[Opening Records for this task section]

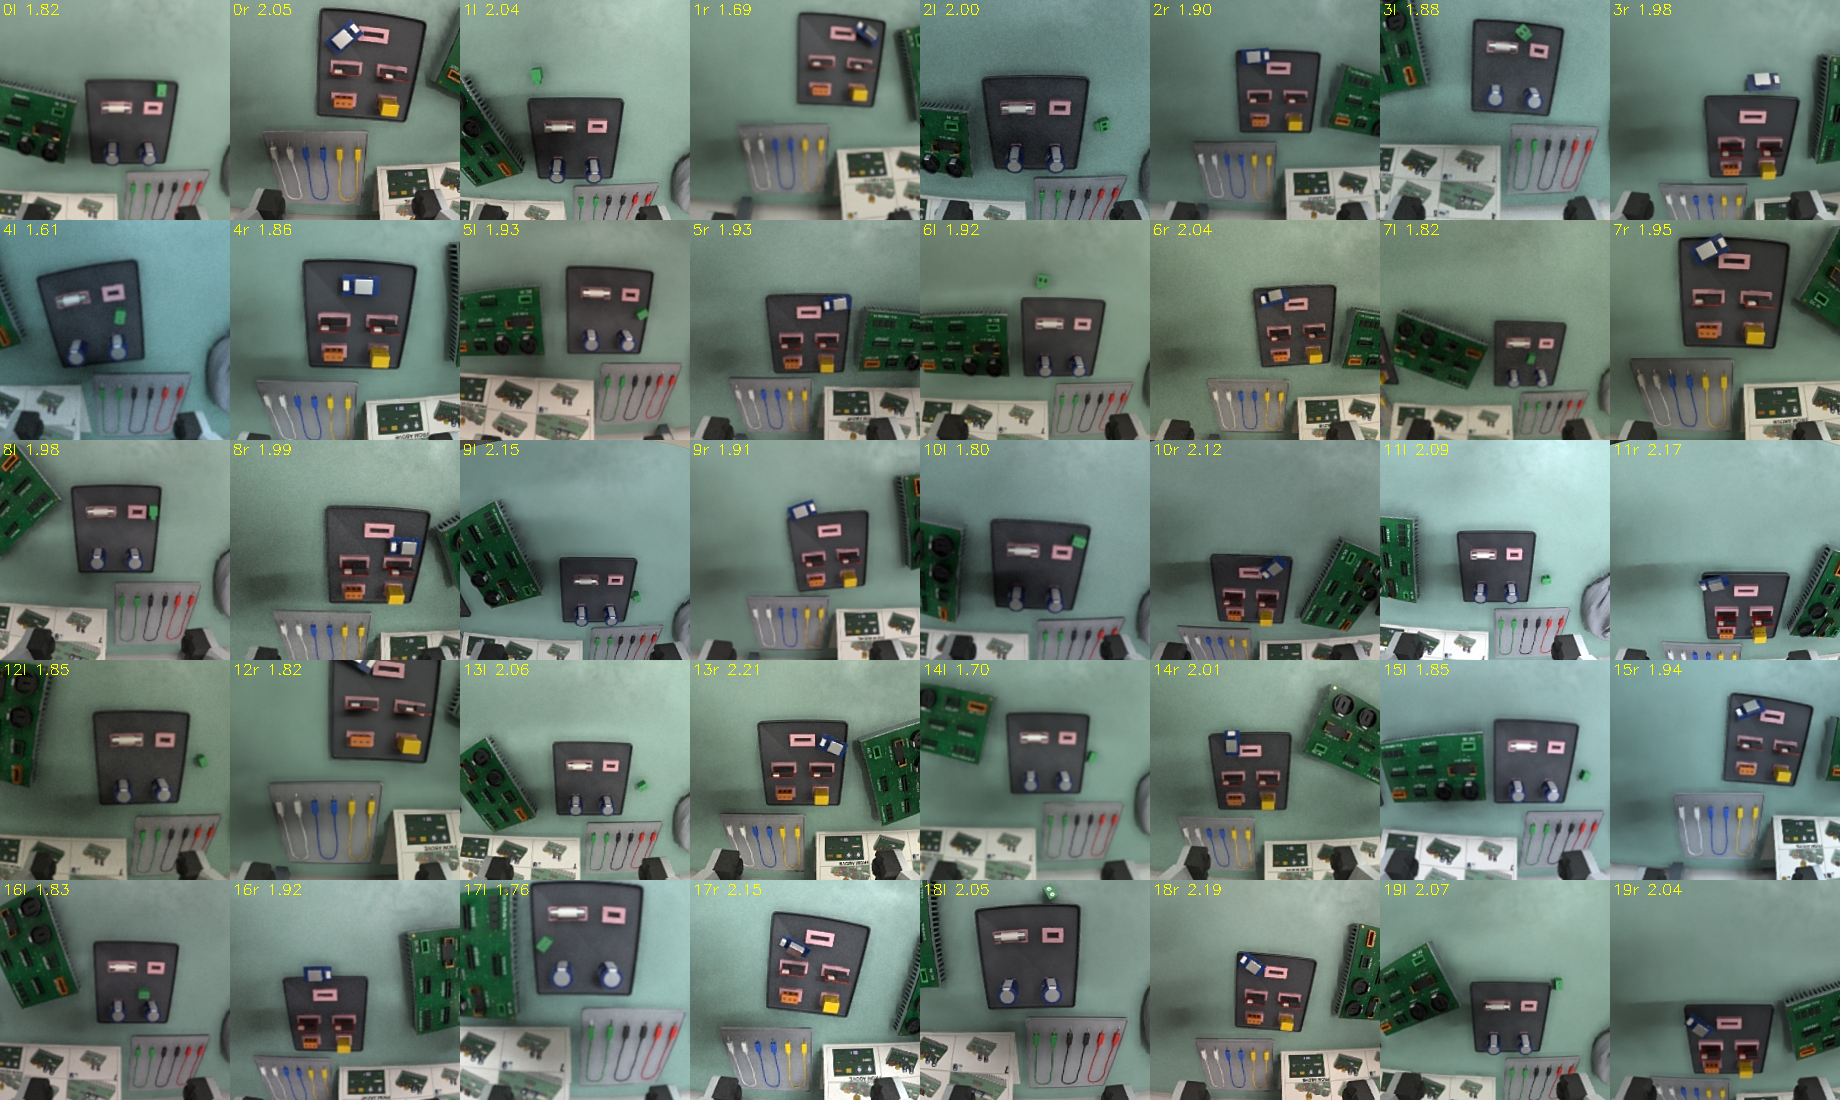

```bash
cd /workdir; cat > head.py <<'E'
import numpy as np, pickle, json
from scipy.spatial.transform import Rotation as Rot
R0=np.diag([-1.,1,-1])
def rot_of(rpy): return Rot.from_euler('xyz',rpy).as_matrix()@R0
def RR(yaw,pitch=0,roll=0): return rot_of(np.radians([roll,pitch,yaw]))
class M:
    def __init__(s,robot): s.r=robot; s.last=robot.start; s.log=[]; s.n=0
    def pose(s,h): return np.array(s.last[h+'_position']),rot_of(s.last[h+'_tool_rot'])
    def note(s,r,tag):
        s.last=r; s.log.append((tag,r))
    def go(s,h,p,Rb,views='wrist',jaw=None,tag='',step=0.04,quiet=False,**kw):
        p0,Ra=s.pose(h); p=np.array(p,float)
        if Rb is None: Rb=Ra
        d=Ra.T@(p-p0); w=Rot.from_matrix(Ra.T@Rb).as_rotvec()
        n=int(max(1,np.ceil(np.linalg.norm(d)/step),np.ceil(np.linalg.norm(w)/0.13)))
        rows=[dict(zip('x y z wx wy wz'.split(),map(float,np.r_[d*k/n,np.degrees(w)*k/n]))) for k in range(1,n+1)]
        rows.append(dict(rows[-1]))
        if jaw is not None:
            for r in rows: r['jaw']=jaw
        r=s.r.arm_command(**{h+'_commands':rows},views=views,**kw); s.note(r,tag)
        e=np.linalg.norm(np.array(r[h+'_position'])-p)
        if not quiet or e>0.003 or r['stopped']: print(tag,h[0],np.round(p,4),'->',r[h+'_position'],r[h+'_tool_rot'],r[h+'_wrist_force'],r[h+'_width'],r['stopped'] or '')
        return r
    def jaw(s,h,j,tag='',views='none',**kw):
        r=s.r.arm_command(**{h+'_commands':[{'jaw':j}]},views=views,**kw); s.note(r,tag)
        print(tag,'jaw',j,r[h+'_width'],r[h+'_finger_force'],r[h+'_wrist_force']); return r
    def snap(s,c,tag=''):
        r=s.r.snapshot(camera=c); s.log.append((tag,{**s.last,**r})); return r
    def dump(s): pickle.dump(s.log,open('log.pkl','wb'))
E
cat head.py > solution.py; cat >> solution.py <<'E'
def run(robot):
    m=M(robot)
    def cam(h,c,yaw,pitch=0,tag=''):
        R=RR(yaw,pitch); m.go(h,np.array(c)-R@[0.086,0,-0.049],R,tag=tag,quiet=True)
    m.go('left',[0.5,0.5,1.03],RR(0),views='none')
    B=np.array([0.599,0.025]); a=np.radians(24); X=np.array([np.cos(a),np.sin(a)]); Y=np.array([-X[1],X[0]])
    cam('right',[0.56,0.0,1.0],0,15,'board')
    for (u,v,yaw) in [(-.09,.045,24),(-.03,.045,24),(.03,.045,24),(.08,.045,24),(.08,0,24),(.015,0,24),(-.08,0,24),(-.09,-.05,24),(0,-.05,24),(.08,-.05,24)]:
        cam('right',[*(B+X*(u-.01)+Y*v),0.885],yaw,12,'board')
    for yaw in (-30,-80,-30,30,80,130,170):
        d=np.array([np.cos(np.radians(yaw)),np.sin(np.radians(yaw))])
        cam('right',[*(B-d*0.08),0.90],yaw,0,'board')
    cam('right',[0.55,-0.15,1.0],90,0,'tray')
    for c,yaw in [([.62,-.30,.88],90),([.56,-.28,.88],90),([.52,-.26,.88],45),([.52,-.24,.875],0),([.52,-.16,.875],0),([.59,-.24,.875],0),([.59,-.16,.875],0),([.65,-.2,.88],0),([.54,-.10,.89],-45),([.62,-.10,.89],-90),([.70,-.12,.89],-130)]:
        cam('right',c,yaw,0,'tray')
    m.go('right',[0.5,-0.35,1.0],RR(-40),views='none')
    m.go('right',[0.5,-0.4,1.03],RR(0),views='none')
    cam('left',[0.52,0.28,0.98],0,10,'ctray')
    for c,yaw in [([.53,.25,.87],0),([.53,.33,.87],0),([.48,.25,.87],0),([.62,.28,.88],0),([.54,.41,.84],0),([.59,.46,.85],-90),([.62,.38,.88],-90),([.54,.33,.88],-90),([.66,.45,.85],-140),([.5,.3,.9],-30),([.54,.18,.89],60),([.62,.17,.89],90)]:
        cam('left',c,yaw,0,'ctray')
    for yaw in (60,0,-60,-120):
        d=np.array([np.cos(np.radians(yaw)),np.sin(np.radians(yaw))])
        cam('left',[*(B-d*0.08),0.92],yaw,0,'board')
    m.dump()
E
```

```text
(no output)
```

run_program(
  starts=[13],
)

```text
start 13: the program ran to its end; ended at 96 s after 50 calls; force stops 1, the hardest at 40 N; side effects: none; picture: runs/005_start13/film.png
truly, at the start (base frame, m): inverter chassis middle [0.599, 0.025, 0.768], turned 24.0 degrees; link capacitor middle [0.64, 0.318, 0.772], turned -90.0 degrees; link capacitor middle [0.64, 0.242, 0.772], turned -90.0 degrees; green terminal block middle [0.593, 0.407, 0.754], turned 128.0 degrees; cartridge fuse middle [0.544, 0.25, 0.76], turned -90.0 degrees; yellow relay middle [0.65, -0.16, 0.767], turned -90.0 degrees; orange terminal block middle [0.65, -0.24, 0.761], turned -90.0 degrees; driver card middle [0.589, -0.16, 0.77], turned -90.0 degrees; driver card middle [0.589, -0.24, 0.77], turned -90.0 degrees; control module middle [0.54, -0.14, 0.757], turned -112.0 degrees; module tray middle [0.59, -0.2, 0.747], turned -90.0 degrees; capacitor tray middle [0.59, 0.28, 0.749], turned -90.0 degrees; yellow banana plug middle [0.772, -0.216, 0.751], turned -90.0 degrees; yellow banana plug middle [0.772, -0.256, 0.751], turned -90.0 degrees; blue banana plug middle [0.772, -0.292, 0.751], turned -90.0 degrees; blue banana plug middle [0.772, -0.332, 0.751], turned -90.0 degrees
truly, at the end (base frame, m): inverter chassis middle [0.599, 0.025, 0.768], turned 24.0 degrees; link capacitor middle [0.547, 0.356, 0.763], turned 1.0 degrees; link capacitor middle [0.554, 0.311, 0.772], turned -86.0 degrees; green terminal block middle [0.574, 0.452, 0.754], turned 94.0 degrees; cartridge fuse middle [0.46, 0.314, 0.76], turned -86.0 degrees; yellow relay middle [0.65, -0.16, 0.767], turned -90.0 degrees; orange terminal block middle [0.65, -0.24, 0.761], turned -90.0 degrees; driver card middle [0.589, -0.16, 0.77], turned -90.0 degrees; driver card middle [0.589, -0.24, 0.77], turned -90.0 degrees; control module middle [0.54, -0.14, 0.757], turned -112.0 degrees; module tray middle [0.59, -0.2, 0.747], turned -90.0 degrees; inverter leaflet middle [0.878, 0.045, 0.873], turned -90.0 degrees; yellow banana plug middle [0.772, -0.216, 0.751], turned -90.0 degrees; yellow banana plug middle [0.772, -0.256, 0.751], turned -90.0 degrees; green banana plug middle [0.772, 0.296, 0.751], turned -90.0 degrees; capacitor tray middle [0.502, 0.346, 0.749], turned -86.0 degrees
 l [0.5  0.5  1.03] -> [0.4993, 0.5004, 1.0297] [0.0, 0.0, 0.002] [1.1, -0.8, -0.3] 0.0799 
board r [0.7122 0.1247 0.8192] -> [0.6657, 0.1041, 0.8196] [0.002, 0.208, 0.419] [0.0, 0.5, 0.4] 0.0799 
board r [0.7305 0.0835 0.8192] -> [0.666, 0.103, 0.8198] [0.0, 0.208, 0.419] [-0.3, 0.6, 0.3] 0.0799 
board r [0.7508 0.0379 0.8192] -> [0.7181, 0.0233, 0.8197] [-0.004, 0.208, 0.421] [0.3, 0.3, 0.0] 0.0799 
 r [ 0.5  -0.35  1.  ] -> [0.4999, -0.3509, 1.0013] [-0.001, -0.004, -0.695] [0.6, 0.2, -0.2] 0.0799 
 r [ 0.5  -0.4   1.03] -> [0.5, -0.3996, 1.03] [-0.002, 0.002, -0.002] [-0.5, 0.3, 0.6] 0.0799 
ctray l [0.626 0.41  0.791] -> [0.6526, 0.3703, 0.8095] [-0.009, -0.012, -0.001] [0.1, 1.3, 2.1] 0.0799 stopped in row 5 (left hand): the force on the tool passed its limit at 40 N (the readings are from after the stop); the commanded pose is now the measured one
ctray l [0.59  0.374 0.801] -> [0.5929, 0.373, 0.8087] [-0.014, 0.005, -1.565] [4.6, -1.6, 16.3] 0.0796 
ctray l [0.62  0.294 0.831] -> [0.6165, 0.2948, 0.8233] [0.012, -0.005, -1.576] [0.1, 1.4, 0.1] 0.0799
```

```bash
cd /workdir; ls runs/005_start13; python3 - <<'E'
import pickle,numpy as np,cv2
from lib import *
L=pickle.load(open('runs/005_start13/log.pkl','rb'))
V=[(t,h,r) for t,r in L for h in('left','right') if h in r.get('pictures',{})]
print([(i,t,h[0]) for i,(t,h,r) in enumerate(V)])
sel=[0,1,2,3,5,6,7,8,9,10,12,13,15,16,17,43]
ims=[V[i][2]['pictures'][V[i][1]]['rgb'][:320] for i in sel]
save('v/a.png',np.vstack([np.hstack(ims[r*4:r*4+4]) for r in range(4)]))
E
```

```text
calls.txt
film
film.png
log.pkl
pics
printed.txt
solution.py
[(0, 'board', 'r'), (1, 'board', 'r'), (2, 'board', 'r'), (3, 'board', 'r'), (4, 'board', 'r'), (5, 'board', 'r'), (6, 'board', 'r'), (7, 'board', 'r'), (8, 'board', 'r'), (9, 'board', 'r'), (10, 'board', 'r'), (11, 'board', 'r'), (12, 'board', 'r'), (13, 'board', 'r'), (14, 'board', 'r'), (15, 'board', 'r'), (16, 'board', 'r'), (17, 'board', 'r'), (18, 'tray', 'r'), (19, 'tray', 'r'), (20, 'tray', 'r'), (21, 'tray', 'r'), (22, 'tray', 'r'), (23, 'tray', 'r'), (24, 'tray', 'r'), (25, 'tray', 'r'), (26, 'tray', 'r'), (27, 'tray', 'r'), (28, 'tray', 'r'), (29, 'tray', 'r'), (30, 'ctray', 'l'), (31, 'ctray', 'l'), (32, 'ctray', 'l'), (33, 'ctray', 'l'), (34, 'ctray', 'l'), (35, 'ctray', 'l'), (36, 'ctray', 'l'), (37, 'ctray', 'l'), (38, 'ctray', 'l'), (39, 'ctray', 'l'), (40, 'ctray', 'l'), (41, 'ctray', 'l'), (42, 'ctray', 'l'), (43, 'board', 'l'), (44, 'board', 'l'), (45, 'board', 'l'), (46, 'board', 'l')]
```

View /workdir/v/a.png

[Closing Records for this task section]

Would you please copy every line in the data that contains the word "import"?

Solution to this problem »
import numpy as np, pickle, json
from scipy.spatial.transform import Rotation as Rot
import pickle,numpy as np,cv2
from lib import *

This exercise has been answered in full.